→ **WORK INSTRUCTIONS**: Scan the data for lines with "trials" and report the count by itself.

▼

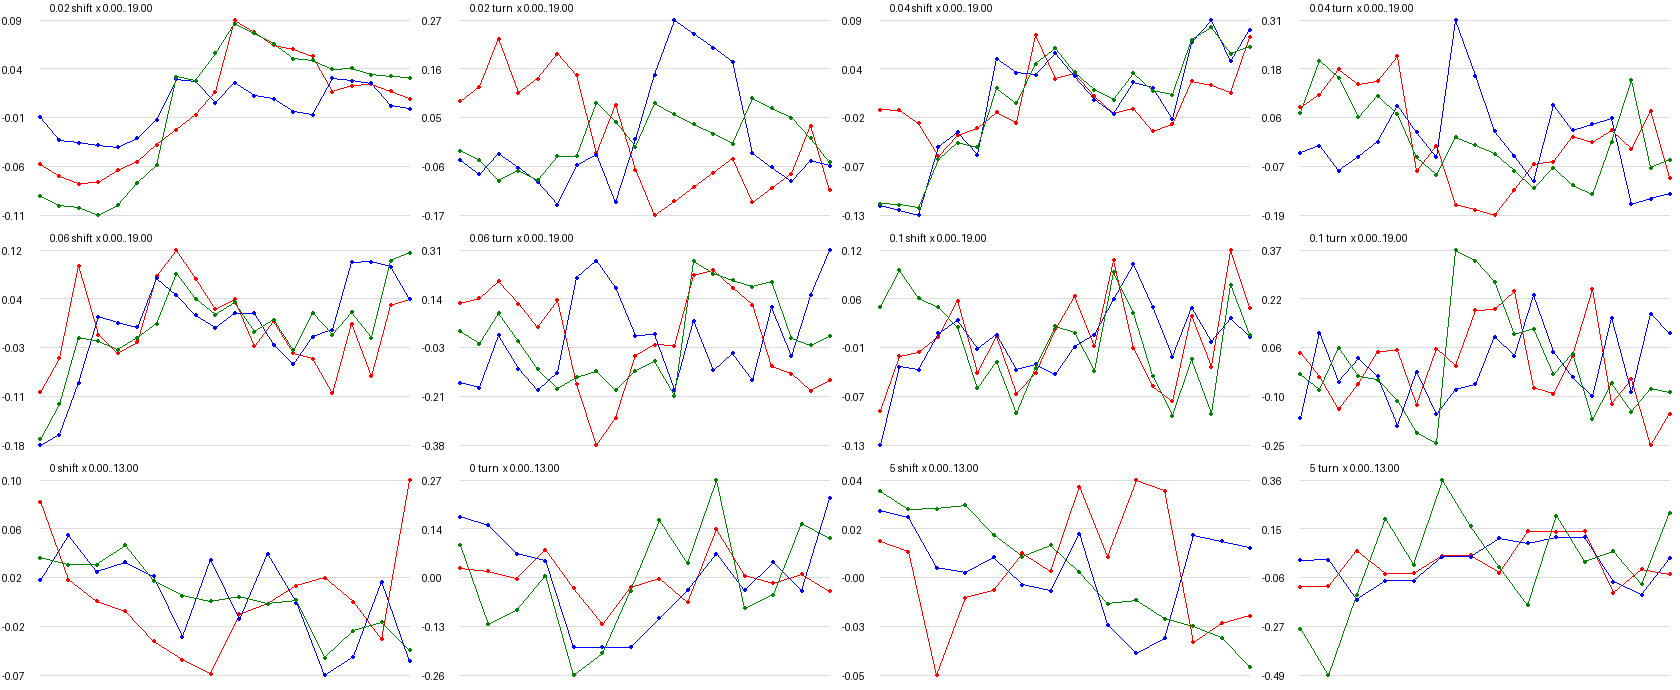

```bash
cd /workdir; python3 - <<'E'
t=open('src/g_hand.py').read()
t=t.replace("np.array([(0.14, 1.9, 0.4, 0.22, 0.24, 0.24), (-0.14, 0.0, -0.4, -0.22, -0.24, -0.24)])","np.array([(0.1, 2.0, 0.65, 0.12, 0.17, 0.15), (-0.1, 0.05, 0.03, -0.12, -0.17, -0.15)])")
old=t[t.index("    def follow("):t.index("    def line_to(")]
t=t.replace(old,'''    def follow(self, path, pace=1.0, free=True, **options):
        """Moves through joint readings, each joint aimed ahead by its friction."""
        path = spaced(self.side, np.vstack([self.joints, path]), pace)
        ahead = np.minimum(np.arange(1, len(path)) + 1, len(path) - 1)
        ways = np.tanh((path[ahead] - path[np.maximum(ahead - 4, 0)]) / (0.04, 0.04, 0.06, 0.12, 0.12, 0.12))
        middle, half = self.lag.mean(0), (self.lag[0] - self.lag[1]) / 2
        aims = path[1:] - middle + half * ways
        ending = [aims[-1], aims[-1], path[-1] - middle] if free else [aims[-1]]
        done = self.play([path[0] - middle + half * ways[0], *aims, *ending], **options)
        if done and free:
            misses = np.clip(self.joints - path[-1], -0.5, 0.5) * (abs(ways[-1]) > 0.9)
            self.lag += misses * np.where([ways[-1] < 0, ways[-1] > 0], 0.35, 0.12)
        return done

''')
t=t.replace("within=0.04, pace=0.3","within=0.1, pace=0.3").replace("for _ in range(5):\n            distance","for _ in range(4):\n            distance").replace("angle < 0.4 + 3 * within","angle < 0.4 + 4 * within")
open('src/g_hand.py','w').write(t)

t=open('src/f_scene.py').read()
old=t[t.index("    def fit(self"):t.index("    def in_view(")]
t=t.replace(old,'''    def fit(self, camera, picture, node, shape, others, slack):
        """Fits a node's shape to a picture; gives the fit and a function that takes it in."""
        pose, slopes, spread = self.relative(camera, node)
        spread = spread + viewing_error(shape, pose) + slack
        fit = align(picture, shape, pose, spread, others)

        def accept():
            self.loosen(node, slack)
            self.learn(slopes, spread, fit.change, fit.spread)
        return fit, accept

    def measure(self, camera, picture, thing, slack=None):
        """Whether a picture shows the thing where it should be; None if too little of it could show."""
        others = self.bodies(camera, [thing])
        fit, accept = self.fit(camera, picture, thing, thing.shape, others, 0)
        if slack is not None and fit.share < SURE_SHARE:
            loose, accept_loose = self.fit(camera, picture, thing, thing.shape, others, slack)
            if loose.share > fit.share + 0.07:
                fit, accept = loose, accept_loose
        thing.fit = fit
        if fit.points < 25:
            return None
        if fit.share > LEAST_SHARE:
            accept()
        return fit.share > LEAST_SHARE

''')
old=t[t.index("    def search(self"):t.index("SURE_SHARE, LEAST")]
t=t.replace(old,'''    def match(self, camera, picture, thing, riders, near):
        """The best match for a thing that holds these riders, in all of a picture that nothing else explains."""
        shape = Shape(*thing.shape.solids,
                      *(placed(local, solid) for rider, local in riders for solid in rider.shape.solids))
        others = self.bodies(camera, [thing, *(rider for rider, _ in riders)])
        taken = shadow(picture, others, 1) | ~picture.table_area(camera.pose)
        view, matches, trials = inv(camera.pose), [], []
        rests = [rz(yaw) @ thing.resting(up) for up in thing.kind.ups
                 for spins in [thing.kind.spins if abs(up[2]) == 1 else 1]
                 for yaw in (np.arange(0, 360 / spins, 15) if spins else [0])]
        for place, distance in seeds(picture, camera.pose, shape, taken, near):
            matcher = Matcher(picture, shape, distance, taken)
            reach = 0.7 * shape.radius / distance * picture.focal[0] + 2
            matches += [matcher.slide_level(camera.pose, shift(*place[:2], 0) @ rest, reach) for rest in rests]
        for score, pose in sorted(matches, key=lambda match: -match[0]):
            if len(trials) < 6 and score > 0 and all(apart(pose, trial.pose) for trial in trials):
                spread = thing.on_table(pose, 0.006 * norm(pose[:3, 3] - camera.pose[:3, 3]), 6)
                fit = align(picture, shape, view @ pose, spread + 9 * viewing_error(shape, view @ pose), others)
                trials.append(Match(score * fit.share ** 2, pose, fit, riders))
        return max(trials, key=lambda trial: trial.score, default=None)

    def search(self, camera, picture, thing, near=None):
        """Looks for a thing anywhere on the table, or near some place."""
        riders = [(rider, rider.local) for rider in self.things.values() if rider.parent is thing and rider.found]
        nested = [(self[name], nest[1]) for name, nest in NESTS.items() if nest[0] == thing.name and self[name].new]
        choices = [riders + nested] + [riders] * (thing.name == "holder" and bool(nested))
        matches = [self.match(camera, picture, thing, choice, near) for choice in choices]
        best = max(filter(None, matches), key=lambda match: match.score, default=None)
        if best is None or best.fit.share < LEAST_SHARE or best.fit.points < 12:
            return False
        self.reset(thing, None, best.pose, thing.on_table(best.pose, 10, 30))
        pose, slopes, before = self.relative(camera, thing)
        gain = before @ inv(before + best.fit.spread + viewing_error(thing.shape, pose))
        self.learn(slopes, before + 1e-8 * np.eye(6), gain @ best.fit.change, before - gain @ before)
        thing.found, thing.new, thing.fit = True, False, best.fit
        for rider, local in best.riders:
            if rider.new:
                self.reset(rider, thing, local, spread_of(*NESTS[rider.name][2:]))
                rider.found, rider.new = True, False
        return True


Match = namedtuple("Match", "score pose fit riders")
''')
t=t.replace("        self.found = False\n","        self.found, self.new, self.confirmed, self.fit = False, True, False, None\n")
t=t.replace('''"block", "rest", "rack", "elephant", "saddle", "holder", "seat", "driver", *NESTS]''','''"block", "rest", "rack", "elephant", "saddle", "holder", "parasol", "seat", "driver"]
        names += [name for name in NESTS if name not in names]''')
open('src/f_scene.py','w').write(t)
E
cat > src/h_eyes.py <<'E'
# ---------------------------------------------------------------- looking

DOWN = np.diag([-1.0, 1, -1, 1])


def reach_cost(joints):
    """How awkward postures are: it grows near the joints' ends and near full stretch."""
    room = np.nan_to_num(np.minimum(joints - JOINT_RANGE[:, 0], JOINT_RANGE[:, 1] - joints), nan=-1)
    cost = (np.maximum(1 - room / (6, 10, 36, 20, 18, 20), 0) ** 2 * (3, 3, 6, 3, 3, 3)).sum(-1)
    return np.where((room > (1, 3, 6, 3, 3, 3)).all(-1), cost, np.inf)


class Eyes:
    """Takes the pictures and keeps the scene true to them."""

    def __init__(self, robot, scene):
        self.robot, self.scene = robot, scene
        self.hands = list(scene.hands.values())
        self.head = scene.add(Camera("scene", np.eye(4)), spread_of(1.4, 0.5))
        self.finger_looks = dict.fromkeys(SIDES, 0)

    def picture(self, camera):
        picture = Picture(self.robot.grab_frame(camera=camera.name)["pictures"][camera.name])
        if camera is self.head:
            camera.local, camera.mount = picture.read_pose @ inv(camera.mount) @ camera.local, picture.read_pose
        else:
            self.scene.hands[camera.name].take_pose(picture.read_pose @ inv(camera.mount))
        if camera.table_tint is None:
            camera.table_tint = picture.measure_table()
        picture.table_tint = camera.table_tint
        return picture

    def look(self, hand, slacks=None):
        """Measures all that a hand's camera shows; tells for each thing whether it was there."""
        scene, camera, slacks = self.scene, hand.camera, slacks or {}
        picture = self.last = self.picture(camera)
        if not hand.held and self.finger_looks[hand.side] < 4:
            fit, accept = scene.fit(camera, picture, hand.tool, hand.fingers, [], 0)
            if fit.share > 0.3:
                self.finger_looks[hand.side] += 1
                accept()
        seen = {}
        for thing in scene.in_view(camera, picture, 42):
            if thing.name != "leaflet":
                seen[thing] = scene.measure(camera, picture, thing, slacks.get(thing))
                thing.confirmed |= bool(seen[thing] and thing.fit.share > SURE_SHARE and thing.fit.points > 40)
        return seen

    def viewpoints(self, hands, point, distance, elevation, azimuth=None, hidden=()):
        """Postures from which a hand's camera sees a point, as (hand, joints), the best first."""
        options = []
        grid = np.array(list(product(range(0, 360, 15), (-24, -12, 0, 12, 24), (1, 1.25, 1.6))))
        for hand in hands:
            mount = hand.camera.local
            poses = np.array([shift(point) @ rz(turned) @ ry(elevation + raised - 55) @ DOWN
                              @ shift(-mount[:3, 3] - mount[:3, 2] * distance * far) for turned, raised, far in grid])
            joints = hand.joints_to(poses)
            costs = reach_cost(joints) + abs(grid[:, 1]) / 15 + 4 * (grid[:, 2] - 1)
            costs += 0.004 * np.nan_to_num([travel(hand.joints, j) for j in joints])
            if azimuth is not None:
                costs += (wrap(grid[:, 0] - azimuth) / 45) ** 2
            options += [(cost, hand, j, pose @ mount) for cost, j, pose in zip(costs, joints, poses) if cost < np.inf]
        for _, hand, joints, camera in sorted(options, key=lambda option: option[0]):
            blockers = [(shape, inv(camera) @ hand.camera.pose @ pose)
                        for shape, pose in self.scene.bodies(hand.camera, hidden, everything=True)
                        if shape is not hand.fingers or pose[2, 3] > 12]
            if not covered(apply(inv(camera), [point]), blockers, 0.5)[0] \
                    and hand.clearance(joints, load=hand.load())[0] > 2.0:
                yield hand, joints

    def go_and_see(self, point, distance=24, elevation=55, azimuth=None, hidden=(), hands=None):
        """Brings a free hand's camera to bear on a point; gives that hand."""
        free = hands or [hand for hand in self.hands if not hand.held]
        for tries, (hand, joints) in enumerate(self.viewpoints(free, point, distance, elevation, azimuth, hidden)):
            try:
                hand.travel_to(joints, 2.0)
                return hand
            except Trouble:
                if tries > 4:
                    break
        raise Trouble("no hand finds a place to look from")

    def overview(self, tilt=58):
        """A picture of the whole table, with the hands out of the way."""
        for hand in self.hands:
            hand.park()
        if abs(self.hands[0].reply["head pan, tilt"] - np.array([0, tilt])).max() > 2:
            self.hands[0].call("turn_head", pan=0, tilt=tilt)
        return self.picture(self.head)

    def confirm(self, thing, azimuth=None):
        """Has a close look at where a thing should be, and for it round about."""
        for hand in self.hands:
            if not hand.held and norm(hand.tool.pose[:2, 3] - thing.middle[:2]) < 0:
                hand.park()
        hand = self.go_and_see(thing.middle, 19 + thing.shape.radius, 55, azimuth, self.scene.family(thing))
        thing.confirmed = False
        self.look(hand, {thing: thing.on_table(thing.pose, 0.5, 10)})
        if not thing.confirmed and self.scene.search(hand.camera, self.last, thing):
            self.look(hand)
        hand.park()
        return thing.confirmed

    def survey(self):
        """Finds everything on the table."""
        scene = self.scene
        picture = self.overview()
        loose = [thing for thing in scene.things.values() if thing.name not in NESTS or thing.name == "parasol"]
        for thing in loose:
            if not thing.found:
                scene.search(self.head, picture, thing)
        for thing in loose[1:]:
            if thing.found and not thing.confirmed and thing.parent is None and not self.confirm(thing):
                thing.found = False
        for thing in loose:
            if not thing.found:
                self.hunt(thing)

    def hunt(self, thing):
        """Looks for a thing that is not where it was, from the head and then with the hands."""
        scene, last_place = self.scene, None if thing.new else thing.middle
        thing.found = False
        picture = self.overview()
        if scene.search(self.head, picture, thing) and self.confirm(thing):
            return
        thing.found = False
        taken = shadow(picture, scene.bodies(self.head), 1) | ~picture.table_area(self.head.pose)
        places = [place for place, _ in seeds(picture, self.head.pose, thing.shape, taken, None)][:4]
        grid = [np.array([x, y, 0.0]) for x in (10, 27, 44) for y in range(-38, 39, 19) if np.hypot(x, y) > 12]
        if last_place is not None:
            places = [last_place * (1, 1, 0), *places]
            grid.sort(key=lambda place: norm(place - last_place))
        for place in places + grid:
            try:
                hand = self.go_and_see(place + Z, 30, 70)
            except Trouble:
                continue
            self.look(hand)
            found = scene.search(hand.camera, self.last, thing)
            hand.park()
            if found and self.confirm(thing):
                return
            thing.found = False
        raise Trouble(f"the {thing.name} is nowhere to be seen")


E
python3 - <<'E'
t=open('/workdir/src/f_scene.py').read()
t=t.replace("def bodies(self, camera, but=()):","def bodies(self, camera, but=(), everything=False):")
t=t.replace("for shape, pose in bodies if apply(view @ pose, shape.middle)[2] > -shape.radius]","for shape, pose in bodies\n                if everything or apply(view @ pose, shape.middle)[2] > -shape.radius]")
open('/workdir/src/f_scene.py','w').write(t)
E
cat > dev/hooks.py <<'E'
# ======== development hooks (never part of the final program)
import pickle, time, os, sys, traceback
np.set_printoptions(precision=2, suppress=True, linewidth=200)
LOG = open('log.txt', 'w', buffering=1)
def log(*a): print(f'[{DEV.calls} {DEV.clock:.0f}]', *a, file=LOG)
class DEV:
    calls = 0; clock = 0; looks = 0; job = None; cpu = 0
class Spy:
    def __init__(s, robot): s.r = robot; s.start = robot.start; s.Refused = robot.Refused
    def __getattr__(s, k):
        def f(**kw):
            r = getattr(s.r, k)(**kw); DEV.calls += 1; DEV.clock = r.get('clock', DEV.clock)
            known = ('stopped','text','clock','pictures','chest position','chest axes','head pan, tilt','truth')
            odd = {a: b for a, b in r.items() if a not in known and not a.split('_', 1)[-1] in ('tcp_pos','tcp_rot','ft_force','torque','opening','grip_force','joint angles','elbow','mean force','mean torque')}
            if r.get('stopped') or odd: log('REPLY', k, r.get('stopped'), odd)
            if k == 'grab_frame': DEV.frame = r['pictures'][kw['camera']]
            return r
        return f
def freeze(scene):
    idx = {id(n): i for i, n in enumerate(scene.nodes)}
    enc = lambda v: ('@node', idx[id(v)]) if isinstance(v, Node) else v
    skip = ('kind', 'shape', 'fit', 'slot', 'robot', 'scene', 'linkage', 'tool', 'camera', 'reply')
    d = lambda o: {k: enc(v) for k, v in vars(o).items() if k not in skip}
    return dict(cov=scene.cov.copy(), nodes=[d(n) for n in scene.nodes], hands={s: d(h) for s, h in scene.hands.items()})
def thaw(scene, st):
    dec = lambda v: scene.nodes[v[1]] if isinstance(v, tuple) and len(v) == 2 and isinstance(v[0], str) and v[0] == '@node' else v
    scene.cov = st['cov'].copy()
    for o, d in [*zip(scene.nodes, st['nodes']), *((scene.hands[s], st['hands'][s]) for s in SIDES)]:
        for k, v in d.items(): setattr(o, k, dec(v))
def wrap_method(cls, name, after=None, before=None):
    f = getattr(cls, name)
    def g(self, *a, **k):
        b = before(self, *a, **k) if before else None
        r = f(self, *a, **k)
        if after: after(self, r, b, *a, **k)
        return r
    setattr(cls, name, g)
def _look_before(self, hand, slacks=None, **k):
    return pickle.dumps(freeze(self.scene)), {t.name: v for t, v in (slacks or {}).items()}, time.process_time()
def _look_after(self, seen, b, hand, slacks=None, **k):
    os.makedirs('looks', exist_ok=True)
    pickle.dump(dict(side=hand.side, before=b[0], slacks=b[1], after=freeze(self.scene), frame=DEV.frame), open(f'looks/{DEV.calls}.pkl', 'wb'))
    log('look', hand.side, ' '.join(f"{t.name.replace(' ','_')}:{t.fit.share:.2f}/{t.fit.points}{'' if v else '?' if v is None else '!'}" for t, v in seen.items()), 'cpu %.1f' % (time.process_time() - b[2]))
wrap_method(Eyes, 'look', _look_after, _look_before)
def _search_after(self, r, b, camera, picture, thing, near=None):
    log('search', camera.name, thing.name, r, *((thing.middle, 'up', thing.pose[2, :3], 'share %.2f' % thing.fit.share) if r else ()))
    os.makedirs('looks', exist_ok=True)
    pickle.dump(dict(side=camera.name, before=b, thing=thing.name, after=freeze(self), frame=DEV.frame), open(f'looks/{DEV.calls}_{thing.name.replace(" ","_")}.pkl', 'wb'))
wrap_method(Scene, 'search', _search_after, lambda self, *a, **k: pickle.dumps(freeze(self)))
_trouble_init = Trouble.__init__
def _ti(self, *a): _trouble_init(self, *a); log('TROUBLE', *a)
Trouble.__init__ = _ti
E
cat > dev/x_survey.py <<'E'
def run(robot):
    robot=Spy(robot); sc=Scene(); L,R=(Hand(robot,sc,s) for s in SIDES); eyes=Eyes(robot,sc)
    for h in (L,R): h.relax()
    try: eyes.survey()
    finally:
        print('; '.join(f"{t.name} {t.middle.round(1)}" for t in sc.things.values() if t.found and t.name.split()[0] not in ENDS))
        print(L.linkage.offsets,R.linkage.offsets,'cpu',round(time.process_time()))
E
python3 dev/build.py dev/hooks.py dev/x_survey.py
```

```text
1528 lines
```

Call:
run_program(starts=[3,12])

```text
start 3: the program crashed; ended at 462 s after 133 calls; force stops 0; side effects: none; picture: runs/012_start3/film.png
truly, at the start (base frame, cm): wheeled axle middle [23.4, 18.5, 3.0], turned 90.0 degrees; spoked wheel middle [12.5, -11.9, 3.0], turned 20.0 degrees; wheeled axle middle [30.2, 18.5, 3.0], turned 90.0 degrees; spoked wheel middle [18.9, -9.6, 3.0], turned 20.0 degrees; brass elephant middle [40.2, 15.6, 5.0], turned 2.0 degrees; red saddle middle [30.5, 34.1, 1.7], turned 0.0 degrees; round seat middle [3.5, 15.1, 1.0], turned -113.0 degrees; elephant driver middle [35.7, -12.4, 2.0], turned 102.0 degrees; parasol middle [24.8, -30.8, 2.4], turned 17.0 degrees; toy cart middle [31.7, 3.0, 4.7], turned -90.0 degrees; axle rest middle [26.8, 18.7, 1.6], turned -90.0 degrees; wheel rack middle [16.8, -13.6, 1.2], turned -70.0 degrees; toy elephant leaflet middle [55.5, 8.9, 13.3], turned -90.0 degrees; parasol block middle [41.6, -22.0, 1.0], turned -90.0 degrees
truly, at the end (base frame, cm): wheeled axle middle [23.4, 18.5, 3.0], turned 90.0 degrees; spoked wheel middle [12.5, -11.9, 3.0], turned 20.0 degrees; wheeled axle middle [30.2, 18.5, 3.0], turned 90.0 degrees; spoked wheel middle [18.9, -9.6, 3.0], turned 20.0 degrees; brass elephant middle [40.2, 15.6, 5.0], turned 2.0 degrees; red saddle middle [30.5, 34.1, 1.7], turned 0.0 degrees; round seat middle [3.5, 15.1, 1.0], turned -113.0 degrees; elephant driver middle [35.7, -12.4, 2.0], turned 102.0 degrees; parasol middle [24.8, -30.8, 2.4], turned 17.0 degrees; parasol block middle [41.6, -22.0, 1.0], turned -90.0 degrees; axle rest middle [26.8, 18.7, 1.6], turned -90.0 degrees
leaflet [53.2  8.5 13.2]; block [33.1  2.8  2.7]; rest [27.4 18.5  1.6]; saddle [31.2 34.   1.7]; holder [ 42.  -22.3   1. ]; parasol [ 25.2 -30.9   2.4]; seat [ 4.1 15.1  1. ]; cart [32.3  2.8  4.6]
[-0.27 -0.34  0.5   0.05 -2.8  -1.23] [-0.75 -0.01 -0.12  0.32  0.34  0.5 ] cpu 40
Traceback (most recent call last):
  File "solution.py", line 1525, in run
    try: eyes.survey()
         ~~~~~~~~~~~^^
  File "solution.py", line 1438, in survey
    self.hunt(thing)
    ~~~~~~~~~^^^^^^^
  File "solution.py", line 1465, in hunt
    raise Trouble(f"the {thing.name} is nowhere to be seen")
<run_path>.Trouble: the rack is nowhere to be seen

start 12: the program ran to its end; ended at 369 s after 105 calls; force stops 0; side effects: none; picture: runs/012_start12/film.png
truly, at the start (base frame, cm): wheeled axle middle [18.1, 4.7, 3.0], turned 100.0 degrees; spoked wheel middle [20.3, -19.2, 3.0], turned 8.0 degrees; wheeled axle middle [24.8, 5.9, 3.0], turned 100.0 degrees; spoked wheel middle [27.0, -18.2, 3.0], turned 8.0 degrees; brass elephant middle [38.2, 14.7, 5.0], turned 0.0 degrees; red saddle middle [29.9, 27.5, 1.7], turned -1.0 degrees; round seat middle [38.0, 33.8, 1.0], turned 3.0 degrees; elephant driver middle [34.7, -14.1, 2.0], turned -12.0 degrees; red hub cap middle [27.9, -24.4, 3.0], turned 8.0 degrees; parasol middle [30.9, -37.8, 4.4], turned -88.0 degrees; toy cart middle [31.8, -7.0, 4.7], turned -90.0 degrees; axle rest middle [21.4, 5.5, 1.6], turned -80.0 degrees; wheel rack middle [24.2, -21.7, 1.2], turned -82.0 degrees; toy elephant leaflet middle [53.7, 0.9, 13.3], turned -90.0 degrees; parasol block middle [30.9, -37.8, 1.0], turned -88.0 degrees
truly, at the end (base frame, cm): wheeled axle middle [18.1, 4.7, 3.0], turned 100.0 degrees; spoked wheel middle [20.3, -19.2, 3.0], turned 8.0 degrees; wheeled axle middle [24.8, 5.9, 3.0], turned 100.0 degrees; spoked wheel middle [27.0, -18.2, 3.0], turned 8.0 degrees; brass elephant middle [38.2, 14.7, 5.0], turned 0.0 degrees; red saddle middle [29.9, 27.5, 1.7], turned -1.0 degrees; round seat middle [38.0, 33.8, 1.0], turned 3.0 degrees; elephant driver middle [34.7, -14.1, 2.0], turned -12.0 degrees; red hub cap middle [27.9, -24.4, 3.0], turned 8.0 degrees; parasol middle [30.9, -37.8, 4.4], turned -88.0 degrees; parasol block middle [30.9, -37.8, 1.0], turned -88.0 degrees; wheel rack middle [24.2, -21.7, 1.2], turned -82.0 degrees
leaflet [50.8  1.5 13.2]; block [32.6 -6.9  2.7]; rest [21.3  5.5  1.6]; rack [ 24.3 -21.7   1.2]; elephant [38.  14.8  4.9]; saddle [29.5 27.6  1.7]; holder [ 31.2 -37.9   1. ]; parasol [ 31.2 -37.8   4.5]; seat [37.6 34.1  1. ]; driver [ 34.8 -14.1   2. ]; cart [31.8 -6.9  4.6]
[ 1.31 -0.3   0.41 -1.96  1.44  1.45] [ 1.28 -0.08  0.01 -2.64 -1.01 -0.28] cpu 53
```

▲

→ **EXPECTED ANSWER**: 4